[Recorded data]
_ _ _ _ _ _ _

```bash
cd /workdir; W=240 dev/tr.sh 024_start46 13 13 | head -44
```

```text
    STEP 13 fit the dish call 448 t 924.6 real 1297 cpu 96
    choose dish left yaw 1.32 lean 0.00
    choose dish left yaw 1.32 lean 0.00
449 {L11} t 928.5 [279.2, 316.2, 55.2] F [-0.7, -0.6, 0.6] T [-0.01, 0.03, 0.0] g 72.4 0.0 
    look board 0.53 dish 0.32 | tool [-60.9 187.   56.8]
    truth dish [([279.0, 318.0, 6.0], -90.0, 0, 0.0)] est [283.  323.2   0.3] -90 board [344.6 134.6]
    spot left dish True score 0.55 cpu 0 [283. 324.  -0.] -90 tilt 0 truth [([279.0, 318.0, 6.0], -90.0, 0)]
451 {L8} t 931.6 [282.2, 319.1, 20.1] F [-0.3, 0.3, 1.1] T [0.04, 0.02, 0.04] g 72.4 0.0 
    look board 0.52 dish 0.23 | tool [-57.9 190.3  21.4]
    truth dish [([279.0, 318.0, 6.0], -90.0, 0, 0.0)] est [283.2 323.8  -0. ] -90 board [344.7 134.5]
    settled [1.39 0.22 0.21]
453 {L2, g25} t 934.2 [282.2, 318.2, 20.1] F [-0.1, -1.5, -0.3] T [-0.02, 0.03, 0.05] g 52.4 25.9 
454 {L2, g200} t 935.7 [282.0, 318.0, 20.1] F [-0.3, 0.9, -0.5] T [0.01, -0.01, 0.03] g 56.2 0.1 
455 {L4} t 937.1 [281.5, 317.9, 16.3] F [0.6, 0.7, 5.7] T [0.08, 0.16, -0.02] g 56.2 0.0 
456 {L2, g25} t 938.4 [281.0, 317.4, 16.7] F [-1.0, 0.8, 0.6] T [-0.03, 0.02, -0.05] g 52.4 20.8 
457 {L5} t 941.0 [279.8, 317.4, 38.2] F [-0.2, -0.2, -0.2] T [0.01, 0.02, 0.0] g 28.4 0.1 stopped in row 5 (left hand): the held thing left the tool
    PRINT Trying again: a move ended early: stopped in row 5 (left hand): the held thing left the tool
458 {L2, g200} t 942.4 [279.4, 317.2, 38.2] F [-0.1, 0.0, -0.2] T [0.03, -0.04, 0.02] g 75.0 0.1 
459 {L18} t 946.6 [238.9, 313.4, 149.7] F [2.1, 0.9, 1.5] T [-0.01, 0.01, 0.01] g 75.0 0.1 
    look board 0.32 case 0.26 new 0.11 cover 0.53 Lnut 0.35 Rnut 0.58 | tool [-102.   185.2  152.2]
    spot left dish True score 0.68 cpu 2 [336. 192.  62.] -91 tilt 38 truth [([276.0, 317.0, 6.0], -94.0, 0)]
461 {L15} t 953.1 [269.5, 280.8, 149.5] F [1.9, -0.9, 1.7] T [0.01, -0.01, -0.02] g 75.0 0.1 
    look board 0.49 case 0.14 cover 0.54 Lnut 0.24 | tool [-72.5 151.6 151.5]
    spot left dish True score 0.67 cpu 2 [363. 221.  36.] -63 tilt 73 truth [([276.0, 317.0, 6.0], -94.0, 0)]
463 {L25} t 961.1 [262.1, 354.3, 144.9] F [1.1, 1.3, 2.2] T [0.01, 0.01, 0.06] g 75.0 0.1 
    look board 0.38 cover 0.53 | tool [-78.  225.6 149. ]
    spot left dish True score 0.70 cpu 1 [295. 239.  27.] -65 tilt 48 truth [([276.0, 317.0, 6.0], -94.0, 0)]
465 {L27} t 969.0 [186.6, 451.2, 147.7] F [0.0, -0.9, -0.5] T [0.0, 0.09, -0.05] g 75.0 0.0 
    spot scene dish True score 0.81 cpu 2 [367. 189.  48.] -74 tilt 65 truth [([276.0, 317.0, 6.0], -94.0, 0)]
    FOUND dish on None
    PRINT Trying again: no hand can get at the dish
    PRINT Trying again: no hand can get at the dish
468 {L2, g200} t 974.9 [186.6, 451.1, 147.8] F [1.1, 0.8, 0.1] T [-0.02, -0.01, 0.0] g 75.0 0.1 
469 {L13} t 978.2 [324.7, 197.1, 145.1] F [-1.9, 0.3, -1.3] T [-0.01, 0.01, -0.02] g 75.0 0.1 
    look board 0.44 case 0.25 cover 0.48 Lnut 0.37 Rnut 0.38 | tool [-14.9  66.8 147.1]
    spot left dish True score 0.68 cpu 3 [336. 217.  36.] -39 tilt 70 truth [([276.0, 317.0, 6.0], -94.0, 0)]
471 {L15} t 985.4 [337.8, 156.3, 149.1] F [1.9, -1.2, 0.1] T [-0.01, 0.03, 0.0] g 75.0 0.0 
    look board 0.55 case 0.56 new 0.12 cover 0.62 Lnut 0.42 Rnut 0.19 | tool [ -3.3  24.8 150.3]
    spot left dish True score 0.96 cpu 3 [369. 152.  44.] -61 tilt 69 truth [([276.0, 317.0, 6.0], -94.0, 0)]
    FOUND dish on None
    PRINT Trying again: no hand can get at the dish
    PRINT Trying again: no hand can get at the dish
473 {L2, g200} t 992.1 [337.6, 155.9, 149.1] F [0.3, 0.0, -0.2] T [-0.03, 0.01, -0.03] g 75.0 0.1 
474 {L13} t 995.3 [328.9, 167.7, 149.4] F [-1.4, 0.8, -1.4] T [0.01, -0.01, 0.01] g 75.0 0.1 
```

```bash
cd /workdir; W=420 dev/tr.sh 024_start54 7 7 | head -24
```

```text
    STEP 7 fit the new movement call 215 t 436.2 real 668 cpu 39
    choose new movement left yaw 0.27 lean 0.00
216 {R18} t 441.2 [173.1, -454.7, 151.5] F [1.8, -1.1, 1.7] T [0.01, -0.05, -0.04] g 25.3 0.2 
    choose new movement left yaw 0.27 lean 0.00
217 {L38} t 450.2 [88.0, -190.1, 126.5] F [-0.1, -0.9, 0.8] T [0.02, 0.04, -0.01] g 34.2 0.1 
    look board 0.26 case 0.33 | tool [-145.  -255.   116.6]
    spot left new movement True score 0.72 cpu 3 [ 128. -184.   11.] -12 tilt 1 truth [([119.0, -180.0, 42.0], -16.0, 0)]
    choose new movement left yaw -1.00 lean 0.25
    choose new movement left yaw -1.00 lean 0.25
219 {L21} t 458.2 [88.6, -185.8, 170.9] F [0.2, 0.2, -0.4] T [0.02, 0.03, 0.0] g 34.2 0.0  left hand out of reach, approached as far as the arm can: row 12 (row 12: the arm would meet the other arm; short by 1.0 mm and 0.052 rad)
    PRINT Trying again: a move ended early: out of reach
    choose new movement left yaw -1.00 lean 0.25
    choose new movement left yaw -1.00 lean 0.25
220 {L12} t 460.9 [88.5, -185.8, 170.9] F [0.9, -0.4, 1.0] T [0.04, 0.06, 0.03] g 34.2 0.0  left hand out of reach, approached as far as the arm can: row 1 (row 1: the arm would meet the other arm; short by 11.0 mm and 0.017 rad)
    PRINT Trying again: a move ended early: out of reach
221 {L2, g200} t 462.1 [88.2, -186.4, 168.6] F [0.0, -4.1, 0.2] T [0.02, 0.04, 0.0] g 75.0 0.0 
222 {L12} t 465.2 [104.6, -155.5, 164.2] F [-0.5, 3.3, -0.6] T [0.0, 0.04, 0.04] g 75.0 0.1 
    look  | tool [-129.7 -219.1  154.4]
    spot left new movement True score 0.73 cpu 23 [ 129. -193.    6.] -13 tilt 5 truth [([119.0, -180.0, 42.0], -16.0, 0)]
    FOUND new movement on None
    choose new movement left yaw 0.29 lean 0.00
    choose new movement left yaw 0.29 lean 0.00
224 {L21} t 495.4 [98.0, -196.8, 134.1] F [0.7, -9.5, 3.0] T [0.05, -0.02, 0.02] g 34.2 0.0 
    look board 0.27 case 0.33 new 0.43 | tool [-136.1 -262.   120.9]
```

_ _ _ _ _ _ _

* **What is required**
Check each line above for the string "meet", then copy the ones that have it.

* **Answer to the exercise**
219 {L21} t 458.2 [88.6, -185.8, 170.9] F [0.2, 0.2, -0.4] T [0.02, 0.03, 0.0] g 34.2 0.0  left hand out of reach, approached as far as the arm can: row 12 (row 12: the arm would meet the other arm; short by 1.0 mm and 0.052 rad)
220 {L12} t 460.9 [88.5, -185.8, 170.9] F [0.9, -0.4, 1.0] T [0.04, 0.06, 0.03] g 34.2 0.0  left hand out of reach, approached as far as the arm can: row 1 (row 1: the arm would meet the other arm; short by 11.0 mm and 0.017 rad)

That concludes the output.